The two main approaches to analysis are "candidate elimination" and "what-if".

  • In "candidate elimination", progress is made by successively eliminating candidate numerals from one or more cells to leave just one choice. After each answer has been achieved, another scan may be performed-usually checking to see the effect of the contingencies.

    One method of candidate elimination works by identifying "matched cells". Cells are said to be matched within a particular row, column, or region (scope) if two cells contain the same pair of candidate numerals (p,q) and no others, or if three cells contain the same triplet of candidate numerals (p,q,r) and no others. The placement of these numerals anywhere else within that same scope would make a solution for the matched cells impossible; thus, the candidate numerals (p,q,r) appearing in unmatched cells in that same row, column or region (scope) can be deleted.

    This principle also works with candidate numeral subsets, that is, if three cells have candidates (p,q,r), (p,q), and (q,r) or even just (p,r), (q,r), and (p,q), all of the set (p,q,r) elsewhere within that same scope can be deleted.
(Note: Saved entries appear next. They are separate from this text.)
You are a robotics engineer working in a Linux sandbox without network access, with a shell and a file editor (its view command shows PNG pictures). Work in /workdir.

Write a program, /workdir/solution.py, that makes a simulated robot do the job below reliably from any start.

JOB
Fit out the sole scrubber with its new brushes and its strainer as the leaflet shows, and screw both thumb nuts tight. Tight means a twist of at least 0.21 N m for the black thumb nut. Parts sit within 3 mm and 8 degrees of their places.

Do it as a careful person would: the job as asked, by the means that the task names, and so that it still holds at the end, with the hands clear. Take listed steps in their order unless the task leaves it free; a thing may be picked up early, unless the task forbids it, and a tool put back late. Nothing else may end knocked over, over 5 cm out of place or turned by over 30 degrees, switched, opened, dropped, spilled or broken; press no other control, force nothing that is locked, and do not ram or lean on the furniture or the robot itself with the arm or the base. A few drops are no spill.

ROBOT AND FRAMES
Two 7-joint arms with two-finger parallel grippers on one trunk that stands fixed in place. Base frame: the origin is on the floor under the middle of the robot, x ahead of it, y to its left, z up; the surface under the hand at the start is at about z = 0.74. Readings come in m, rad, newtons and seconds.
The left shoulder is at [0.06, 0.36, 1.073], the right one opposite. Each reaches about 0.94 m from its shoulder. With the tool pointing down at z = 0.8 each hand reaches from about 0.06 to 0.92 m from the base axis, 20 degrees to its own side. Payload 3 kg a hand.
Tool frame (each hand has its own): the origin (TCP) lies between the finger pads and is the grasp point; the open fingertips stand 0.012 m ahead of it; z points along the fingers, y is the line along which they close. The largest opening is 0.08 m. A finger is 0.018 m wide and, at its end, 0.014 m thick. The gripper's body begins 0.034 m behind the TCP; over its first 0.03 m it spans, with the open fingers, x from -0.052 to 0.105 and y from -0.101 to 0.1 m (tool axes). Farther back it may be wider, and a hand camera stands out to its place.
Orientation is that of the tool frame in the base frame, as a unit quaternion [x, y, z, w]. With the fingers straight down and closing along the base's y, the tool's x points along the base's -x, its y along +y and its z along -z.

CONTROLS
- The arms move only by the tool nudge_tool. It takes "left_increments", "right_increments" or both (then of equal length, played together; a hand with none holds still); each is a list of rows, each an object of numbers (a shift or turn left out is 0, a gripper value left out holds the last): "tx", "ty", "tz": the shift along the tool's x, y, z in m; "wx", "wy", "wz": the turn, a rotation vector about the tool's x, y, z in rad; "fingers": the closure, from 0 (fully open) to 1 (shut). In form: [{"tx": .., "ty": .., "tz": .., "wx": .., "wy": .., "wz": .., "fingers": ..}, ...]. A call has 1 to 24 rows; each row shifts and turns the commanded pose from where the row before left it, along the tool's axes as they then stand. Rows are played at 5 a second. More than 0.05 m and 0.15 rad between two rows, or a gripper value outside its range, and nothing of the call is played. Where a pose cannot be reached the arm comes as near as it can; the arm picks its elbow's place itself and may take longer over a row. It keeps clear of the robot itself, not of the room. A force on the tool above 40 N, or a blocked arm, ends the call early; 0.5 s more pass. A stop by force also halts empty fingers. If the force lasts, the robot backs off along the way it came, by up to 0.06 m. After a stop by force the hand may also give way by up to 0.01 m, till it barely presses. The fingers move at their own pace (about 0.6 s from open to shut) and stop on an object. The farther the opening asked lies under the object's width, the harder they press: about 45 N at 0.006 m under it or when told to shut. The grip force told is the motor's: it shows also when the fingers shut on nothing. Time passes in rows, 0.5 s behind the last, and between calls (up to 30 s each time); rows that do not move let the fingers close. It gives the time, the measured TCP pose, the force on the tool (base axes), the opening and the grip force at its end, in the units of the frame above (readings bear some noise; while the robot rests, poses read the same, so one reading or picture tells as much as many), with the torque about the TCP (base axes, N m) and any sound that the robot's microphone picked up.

The principle is true for all quantities of candidate numerals.

    A second related principle is also true. If, within any set of cells (row, column or region), a set of candidate numerals can only appear within a number of cells equal to the quantity of candidate numerals, the cells and numerals are matched and only those numerals can appear in the matched cells. Other candidates in the matched cells can be eliminated. For example, if the 2 numerals (p,q) can only appear in 2 cells within a specific set of cells (row, column or region), all other candidates in those 2 cells can be eliminated.

    The first principle is based on cells where only matched numerals appear. The second is based on numerals that appear only in matched cells. The validity of either principle is demonstrated by posing the question, 'Would entering the eliminated numeral prevent completion of the other necessary placements?' If the answer to the question is 'Yes,' then the candidate numeral in question can be eliminated. Advanced techniques carry these concepts further to include multiple rows, columns, and regions.

  • In the "what-if" approach (also called "guess-and-check", "bifurcation", and "Ariadne's thread"), a cell with only two candidate numerals is selected, and a guess is made. The steps above are repeated unless a duplication is found or a cell is left with no possible candidate, in which case the alternative candidate must be the solution. In logic, this is known as reductio ad absurdum. Nishio is a limited form of this approach: for each cell's candidate, the question is posed: will entering a particular numeral prevent completion of the other placements of that numeral? If the answer is yes, then that candidate can be eliminated. The what-if approach requires a pencil and eraser. This approach may be frowned on by logical purists as trial and error (and most published puzzles are built to ensure that it is not necessary to resort to this tactic), but it can arrive at solutions fairly rapidly.
Ideally one needs to find a combination of techniques that avoids some of the drawbacks of the above elements. The counting of regions, rows, and columns can become boring. Writing candidate numerals into empty cells can be time-consuming. The what-if approach can be confusing unless you are well organised. The proverbial Holy Grail is to find a technique that minimizes counting, marking up, and rubbing out.